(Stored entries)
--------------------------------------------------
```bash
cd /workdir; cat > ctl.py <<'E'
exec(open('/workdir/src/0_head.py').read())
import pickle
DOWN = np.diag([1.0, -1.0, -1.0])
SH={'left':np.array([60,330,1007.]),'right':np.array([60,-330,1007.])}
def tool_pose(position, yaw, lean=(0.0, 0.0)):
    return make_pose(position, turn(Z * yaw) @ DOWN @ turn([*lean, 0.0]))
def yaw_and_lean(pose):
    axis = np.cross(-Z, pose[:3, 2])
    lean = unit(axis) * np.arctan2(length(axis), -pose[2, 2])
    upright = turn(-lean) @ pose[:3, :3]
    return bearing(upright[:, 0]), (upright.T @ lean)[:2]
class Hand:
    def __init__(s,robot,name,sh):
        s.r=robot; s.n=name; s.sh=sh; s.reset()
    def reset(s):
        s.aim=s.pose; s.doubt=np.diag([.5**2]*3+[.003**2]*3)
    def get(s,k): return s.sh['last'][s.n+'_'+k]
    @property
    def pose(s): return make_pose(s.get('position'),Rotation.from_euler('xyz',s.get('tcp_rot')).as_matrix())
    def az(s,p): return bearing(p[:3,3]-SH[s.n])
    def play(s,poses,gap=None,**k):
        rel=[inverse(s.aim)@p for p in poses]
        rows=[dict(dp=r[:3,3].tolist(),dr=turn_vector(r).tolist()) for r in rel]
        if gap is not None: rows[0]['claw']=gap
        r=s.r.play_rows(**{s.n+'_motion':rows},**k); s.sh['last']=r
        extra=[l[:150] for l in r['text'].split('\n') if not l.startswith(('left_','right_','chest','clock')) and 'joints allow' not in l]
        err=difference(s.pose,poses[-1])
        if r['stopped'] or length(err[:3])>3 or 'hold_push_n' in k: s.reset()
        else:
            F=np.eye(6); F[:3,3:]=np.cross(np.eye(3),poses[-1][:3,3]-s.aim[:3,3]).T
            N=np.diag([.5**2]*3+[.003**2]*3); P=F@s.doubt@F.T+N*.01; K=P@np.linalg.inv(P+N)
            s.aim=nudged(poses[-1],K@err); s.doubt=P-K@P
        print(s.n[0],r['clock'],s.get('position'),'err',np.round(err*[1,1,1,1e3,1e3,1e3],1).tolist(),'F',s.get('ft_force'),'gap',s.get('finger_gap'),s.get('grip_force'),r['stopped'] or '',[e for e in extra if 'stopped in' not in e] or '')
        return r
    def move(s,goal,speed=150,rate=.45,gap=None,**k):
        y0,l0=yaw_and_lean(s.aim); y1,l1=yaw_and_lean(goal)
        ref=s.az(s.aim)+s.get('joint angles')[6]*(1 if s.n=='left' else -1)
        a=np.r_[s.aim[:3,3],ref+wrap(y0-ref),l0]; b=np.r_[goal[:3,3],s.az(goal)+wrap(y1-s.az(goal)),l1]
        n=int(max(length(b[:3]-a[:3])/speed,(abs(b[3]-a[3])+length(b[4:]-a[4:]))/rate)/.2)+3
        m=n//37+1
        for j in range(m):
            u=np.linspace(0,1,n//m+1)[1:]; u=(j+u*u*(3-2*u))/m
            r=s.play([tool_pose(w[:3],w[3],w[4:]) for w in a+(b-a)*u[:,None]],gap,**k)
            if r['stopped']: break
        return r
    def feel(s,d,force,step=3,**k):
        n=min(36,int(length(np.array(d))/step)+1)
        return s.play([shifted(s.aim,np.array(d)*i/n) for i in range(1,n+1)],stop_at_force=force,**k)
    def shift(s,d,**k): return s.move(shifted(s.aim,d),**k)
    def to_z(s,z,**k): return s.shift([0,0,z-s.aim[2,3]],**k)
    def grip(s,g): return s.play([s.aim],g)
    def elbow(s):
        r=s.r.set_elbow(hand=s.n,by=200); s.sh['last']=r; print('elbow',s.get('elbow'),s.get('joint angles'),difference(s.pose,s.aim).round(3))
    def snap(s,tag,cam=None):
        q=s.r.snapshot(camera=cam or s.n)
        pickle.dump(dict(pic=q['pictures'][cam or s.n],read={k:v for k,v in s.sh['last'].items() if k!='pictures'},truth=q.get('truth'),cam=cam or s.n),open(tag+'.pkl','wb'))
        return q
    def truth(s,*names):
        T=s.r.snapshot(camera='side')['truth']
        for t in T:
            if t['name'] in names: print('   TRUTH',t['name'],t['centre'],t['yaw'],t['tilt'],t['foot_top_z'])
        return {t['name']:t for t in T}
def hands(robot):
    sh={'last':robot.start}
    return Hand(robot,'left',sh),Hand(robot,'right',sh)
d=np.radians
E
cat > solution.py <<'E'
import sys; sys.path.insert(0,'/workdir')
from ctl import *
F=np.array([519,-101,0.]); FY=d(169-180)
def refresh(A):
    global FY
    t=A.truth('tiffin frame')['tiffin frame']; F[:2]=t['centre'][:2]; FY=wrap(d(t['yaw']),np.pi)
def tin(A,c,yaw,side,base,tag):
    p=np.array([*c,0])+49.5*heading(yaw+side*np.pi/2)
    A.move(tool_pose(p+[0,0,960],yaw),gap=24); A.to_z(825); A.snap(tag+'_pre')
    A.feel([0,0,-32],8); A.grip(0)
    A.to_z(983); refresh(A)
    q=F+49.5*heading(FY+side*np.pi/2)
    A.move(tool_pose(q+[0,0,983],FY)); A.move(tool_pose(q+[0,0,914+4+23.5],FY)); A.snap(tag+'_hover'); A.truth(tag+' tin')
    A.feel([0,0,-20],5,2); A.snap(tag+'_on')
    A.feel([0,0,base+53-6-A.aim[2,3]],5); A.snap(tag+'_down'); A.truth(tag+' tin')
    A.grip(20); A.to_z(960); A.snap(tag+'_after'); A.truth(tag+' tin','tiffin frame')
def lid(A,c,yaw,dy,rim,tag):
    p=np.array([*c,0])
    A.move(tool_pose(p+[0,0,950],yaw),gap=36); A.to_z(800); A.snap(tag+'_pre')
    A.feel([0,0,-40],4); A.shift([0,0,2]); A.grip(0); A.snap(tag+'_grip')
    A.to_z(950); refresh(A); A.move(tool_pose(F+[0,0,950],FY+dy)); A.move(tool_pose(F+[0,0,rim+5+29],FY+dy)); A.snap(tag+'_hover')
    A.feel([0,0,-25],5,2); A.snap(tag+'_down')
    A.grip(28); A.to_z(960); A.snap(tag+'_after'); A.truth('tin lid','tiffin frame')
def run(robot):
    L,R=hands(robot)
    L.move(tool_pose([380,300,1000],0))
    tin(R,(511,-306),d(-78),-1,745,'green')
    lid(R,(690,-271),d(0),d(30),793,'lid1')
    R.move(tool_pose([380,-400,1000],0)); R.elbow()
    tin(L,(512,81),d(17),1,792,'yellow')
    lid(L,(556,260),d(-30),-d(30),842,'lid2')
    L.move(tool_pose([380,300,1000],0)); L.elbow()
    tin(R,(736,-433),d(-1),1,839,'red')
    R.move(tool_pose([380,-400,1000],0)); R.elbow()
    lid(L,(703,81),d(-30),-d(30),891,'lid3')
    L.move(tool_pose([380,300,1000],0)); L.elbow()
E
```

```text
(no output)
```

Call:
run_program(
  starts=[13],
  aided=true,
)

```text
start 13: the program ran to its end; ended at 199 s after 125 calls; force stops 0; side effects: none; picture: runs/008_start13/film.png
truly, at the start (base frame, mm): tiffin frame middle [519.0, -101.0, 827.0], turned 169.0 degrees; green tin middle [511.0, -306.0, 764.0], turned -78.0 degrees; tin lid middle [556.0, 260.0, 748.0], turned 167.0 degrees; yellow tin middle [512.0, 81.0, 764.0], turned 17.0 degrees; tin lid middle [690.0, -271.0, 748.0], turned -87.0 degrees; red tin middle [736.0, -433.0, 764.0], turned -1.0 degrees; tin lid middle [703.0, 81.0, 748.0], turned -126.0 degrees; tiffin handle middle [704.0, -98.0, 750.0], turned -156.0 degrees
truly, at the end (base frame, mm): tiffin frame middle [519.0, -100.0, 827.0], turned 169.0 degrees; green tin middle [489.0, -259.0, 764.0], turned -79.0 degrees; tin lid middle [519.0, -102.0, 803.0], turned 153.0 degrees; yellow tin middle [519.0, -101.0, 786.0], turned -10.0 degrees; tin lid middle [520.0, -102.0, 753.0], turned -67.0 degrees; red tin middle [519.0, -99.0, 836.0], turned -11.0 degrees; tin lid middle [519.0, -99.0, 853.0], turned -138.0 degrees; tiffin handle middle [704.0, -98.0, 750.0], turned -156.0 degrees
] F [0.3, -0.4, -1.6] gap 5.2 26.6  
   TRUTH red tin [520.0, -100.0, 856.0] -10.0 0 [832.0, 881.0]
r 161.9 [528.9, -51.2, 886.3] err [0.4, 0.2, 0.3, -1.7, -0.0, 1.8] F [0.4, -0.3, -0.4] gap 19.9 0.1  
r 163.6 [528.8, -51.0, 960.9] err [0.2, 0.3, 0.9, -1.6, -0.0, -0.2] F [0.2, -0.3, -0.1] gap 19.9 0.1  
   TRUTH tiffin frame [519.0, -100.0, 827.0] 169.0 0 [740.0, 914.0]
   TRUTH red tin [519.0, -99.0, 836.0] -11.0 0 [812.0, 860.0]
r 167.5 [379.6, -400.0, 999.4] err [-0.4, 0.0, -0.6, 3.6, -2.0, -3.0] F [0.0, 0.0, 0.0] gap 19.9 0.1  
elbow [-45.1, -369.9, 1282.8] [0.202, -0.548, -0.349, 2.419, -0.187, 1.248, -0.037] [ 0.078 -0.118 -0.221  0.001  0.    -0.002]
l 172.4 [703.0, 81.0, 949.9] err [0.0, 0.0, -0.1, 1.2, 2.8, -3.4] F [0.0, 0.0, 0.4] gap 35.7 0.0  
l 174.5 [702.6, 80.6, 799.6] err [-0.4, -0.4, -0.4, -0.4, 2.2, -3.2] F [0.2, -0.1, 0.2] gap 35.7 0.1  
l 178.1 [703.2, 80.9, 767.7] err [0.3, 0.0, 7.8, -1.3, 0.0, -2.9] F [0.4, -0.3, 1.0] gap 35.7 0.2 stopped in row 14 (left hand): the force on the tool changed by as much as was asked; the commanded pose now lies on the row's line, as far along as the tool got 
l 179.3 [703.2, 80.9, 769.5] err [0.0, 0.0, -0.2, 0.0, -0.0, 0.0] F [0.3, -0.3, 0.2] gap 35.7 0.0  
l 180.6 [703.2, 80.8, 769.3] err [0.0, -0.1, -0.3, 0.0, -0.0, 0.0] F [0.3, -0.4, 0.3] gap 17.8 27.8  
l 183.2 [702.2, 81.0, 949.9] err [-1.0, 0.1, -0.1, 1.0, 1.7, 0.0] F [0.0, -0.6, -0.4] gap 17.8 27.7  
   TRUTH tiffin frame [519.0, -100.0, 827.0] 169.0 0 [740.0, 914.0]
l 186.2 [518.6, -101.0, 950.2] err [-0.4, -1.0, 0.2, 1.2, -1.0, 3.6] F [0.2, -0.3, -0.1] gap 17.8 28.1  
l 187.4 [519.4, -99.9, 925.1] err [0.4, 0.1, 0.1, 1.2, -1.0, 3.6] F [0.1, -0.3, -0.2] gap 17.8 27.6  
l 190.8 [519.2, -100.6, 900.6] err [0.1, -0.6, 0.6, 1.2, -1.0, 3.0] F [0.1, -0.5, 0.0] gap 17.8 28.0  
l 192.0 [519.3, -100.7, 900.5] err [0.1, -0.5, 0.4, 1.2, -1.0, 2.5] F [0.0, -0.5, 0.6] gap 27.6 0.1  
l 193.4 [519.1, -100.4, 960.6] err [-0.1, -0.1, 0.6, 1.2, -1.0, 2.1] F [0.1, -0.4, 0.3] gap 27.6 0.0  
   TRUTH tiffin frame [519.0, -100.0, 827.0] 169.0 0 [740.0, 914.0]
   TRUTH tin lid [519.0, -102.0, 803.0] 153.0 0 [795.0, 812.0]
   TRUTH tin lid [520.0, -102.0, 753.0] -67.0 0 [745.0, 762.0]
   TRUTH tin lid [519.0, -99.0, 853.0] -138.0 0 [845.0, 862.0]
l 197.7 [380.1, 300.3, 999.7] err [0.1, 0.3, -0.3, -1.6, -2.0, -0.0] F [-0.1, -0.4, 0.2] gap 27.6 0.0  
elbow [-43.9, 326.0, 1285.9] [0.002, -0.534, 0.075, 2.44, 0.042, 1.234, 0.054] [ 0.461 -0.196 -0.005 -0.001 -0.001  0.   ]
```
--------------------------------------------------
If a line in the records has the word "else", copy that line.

        else:
        ref=s.az(s.aim)+s.get('joint angles')[6]*(1 if s.n=='left' else -1)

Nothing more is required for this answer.